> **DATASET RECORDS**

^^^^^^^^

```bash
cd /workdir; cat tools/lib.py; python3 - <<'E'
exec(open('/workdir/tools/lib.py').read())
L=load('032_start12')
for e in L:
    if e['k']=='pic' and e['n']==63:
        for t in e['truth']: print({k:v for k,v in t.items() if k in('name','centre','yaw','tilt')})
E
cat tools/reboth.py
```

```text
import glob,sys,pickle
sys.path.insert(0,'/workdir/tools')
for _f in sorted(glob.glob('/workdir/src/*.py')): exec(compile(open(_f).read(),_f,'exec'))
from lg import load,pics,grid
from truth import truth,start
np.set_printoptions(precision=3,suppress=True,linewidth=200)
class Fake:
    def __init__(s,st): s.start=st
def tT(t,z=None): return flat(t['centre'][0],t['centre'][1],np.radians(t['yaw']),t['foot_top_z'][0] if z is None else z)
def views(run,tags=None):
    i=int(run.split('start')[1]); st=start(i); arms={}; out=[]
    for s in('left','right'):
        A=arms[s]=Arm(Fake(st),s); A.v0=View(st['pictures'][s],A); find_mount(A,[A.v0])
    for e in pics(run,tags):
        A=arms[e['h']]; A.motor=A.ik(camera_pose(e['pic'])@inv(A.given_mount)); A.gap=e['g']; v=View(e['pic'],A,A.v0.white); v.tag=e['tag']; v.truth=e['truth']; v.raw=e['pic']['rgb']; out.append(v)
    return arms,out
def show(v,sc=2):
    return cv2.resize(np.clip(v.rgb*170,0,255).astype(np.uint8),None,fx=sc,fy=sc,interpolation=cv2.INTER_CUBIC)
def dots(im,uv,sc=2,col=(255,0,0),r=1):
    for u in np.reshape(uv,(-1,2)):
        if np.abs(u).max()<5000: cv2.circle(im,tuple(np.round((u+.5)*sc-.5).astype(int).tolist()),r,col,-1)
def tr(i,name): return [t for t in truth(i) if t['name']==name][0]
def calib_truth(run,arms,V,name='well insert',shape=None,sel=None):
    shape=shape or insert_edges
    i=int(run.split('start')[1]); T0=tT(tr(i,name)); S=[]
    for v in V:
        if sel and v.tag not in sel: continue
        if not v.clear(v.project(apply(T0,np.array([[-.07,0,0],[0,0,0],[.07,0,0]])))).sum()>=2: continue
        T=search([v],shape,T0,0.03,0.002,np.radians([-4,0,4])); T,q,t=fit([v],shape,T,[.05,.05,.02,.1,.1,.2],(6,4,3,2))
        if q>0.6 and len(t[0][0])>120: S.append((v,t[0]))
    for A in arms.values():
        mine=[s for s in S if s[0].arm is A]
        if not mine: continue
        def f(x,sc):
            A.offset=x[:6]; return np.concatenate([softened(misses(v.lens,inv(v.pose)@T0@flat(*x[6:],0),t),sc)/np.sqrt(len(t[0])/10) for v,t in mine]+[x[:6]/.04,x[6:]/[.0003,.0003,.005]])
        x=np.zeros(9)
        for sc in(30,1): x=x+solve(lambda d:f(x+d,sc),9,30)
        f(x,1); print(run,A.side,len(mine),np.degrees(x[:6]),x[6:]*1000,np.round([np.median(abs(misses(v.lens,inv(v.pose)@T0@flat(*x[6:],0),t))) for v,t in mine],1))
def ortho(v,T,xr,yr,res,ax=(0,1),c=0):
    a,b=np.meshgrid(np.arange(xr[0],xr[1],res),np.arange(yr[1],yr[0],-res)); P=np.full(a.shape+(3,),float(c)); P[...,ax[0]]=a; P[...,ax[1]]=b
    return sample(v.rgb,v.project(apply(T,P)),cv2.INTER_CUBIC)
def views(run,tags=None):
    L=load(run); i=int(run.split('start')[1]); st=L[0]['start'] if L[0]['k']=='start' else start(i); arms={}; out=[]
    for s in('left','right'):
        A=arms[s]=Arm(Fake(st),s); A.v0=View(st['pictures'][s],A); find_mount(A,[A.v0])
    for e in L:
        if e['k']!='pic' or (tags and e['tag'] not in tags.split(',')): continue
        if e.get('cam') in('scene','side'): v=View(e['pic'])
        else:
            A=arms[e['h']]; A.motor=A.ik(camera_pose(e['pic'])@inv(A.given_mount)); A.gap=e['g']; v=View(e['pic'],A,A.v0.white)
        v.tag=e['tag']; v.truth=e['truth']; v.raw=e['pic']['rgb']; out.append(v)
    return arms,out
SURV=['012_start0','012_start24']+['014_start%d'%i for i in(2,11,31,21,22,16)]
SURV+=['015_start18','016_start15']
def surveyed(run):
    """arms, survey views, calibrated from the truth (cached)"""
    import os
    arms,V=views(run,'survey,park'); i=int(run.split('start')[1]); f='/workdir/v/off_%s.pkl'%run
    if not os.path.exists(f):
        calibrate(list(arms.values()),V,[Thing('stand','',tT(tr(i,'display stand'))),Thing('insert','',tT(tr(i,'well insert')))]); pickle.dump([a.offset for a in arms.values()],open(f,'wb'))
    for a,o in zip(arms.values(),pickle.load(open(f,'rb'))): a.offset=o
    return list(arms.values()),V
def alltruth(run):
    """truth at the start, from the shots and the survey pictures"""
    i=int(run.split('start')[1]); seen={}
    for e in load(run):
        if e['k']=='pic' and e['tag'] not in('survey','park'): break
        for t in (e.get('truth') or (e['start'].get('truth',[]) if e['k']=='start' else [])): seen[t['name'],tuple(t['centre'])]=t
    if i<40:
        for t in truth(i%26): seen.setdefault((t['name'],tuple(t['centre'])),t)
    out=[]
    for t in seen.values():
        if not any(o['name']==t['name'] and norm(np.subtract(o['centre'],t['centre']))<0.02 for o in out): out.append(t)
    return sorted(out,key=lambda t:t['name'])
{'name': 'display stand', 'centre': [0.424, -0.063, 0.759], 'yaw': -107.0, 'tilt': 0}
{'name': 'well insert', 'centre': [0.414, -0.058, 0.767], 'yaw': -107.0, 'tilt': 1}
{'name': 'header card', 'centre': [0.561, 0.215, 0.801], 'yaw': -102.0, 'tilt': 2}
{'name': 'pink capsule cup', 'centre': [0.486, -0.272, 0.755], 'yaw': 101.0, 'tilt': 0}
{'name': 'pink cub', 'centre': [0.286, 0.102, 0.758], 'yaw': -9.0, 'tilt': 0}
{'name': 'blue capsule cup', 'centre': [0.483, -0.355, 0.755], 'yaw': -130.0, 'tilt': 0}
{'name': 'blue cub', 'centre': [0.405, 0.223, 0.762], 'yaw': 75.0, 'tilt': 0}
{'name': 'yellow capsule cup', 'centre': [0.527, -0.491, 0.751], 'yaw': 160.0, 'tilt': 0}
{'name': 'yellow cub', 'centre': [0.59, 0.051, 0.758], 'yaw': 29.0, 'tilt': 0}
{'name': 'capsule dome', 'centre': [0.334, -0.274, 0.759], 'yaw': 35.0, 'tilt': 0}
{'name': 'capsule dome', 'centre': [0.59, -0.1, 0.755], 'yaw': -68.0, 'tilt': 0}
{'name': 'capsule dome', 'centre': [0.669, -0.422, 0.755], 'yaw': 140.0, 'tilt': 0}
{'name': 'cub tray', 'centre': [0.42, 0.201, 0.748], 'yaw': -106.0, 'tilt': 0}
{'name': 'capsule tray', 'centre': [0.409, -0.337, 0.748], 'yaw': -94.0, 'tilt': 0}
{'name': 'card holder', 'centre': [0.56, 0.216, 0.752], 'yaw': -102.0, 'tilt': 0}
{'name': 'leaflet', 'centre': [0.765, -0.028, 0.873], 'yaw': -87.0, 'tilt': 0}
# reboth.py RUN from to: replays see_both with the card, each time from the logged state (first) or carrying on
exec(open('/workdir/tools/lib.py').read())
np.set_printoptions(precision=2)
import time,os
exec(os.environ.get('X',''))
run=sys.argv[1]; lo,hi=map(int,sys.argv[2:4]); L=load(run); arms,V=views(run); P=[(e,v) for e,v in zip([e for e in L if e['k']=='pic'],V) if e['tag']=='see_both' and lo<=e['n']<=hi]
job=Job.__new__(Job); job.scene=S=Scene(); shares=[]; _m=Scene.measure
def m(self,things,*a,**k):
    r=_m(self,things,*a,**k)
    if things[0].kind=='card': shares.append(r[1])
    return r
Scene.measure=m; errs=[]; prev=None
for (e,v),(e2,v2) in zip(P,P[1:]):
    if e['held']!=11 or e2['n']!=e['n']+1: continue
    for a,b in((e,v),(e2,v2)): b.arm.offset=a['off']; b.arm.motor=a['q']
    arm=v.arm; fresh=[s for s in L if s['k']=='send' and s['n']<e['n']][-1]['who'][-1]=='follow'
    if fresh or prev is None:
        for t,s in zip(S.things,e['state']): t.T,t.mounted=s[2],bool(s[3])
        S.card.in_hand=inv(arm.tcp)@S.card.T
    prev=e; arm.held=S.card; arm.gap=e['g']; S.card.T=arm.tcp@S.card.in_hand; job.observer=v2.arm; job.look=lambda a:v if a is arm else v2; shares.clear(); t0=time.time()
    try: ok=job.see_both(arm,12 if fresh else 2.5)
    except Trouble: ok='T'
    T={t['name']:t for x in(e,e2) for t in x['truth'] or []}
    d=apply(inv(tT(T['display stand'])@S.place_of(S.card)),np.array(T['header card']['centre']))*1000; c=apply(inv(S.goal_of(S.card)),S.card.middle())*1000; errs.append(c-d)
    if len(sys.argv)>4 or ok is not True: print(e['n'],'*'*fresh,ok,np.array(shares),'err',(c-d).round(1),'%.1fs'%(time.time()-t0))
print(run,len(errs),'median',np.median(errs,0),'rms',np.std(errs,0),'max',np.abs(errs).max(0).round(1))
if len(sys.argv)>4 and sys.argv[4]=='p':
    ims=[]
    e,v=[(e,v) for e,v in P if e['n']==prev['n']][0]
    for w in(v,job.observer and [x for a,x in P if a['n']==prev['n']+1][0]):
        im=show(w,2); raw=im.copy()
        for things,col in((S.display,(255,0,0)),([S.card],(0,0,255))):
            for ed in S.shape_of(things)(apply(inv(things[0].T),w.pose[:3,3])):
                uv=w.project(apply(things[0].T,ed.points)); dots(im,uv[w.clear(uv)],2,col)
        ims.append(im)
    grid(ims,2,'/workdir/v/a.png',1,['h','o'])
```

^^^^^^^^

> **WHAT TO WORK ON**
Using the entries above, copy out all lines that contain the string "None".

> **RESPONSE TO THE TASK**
def tT(t,z=None): return flat(t['centre'][0],t['centre'][1],np.radians(t['yaw']),t['foot_top_z'][0] if z is None else z)
def views(run,tags=None):
    return cv2.resize(np.clip(v.rgb*170,0,255).astype(np.uint8),None,fx=sc,fy=sc,interpolation=cv2.INTER_CUBIC)
def calib_truth(run,arms,V,name='well insert',shape=None,sel=None):
def views(run,tags=None):
Scene.measure=m; errs=[]; prev=None
    if fresh or prev is None:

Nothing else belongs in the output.